Despite Democrats’ narrow control of the Senate, Mr. Sanders is expected to exert heavy influence over taxes, health care, climate change and several other domestic issues. That is because his role as budget chairman will give him control over a little-known but incredibly powerful congressional tool that allows certain types of legislation to win Senate approval with just a simple majority.

 

That tool — a budget mechanism called reconciliation — allows Congress to move some legislation without gaining 60 votes. It has become the vehicle for several major legislative efforts this century, including tax cuts under President Trump and President George W. Bush, and the final version of President Barack Obama’s signature health care bill.
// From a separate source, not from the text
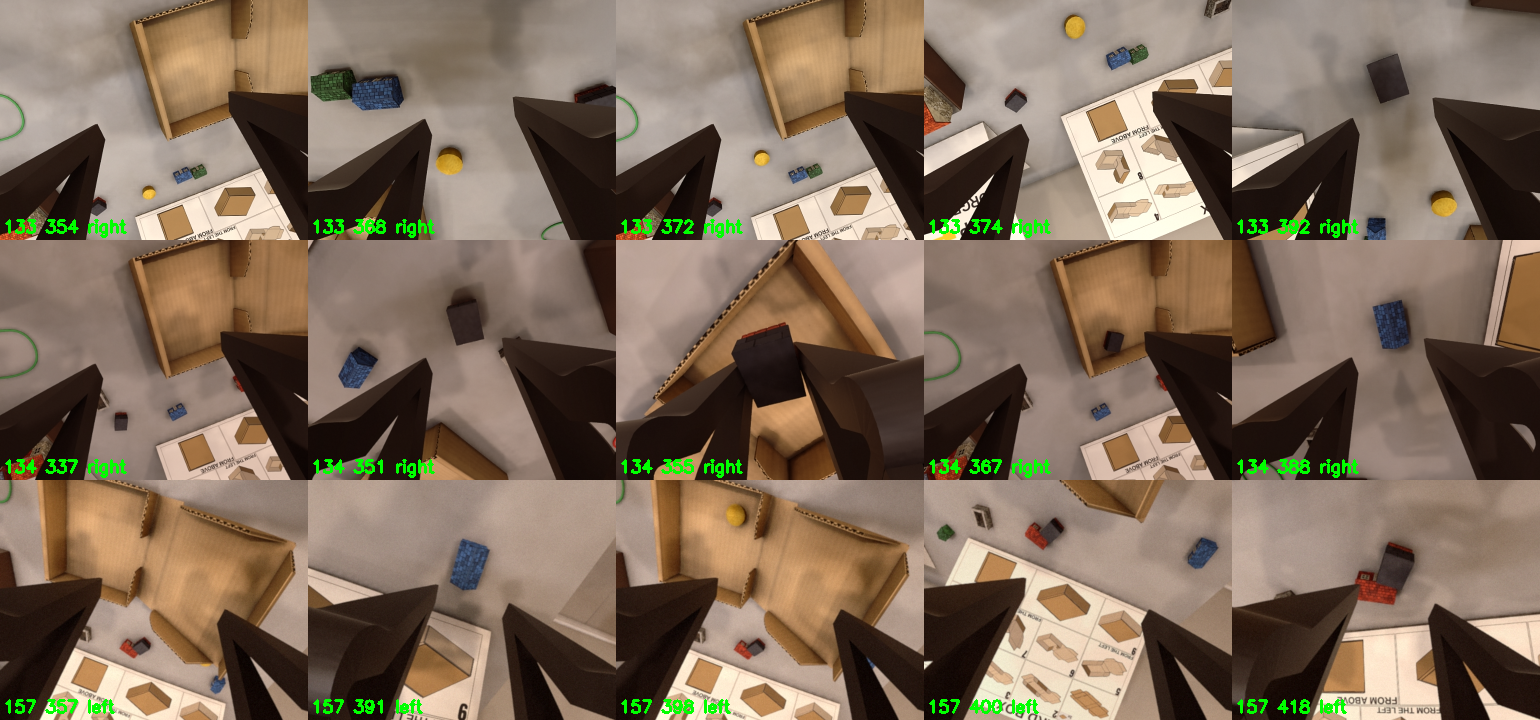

The reconciliation process begins with lawmakers adopting a budget resolution, originating in the House and Senate Budget Committees, which can include directions to congressional committees on how much to increase federal spending or taxes.
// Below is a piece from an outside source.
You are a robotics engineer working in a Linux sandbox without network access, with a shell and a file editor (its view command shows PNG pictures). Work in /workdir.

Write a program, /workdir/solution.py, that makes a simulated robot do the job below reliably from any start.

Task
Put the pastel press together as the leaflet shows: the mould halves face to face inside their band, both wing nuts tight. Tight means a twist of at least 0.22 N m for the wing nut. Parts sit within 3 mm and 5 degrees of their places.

The nature of the process effectively gives Mr. Sanders a leading role in deciding how expansive — and expensive — Mr. Biden’s ambitions for new taxes and spending will be.

 

Mr. Sanders said in the interview that he wanted an initial, emergency stimulus package to be “big.” He thinks it must include an additional $1,400 in direct payments for adults and children, on top of the $600 that Congress just passed, along with money for states and cities to fund coronavirus vaccine distribution, testing and contact tracing. He also wants to create an emergency universal health care program, so that anyone can get medical treatment during the pandemic, whether they currently have insurance or not.

 

 

This was him on Seth Meyers:

 

Seth Meyers: President Biden made, I think, a great effort yesterday to send a message of unity, and as someone who talked in the lead up to the election about how he is the kind of politician who has friends on the other side aisle; he wants to work with republicans, yet we're already seeing even today that Mitch McConnell is taking steps to limit what the democrats in the senate can do. Do you think there is some sort of bipartisan work that can be done in the senate or are you expecting a sort of McConnell-inspired gridlock?

 

Bernie Sanders: Look, I think we should do our best to reach out to republicans who represent communities that are suffering terribly in terms of unemployment, lack of healthcare, and other very serious problems --- but --- I don't think our reaching out should go on indefinitely. This country today is hurting and people are hurting really, really badly. We're looking [sic] about people and people who cannot feed their kids (literally) who are worried about being evicted, can't afford to go to the doctor even when they are sick. We have got to move and move quickly. So I think we should reach out republicans, [but] if they choose to not come on board --- which I suspect will probably be the case --- we have the majority, we should use that majority in a very aggressive way. Now I'm gonna be chairman of the budget committee which handles what we call 'reconciliation' and that is a senate process by which you can pass not all kinds of legislation but a whole lot of very important legislation with a [simple] majority vote, not 60 votes, and it is my view that we should make sure that we address the needs of the American people in that reconciliation bill, and if we pass it with 51 votes, we pass it with 51 votes.

 

 

Posted
2 minutes ago, b_m_b_m_b_m said:

When/if congress actually legislates, this gives him a more powerful position than as president

 

So what you're saying is, Bernie won the long game.